Она не забыла своей жизни с Борисом, но та жизнь не произошла, а случилась, так же как могла случиться другая, более спокойная или счастливая, но одинаково не похожая на то, что сбывалось теперь между Остроградским и ею. Даже в первые счастливые годы с Борисом надо было что-то объяснять, что-то прощать ему, чего-то стыдиться. Сейчас ничего не надо было объяснять — все понималось с полудвижения, с полуслова. Не надо было ни прощать, ни стыдиться. Надо было только одно — стать собой, и она знала, что это происходит, и надеялась, что Анатолий Осипович думает об этом, хотя, может быть, не так часто, как она.
Но самым неожиданным было возникшее в ней и все укреплявшееся ощущение свободы, особенно острое, потому что с Борисом она была оскорбительно несвободна. Оно появилось не потому, что Анатолий Осипович ни в чем не стеснял ее — и Борис, почти не касаясь, проходил мимо того, чем она была занята. Напротив, оно появилось потому, что Остроградский не только расспрашивал ее о каждой мелочи дня с интересом, но думал и говорил о ее будущем — не вернуться ли ей в университет? Она чувствовала себя свободно потому, что, опираясь на него, знала, что свободен и он.

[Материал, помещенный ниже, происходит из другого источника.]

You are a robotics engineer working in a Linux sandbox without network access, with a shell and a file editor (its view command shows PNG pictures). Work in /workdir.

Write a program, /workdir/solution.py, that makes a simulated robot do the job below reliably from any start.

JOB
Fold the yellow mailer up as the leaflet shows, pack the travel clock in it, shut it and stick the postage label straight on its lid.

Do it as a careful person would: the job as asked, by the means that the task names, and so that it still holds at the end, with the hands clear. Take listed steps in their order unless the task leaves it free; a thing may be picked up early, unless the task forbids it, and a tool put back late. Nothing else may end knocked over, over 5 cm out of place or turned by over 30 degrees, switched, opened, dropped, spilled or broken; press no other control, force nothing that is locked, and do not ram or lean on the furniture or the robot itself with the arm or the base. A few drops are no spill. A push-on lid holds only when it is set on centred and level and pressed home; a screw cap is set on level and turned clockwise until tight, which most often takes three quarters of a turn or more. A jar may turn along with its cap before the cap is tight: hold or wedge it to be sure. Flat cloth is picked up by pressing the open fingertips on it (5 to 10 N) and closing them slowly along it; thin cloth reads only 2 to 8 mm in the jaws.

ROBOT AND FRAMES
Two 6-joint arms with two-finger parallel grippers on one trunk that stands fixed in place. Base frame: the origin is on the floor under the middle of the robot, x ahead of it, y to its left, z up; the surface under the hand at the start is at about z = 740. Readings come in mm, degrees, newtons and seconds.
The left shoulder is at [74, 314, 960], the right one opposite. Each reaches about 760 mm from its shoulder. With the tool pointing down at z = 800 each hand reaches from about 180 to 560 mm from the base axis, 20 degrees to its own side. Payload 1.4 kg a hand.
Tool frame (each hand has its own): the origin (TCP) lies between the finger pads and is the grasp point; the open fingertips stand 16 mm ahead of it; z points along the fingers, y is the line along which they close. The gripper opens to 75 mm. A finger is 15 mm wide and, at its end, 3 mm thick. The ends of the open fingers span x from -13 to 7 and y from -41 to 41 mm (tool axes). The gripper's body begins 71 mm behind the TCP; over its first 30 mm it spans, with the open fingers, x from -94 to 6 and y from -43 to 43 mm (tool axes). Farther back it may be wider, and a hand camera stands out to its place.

Как в детстве, Ольга Прохоровна как бы прислушивалась к глубокой органной ноте, сопровождавшей все происходившее между ними, и, как в детстве, когда она прыгала с четырехметрового трамплина, ей казалось, что она решилась на опасный, рискованный шаг.
И только одно тревожило и огорчало ее: она не была уверена, что и в нем произошла такая же глубокая, ошеломляющая перемена. Что-то оставалось непрозрачным в нем, что-то не вспыхнуло, осталось в тени. Но это пройдет, это пройдет! Он никогда не говорит с ней о жене и дочери — почему? Случайно она увидела фото Ирины и замерла: что она перед этой высокой красавицей, взмахнувшей ракеткой, смеющейся, в прелестном платье, с тонким, скромным лицом!
45
Ольга Прохоровна продала свою единственную драгоценность — золотое колечко с черным жемчугом, которое отдал ей, уходя на войну, отец, — и за колечко заплатили неожиданно много, четыреста тридцать восемь рублей. Этого было достаточно не только на поездку в Керчь, но и чтобы купить Черкашиным подарки. Дед Платон Васильич жил с незамужней дочерью, работавшей на рыбкомбинате.
В Джанкое была ночная пересадка, на станции говорили, что переполненный поезд стоит недолго, попасть тяжело. Но Ольга Прохоровна почему-то не волновалась. Дежурный по станции бросил свои дела и пошел компостировать билеты вместе с ней — она нисколько не удивилась. Единственное место оказалось в купированном вагоне — и это было именно так, как должно быть. Еще никогда в жизни она не чувствовала себя такой уверенной и спокойной.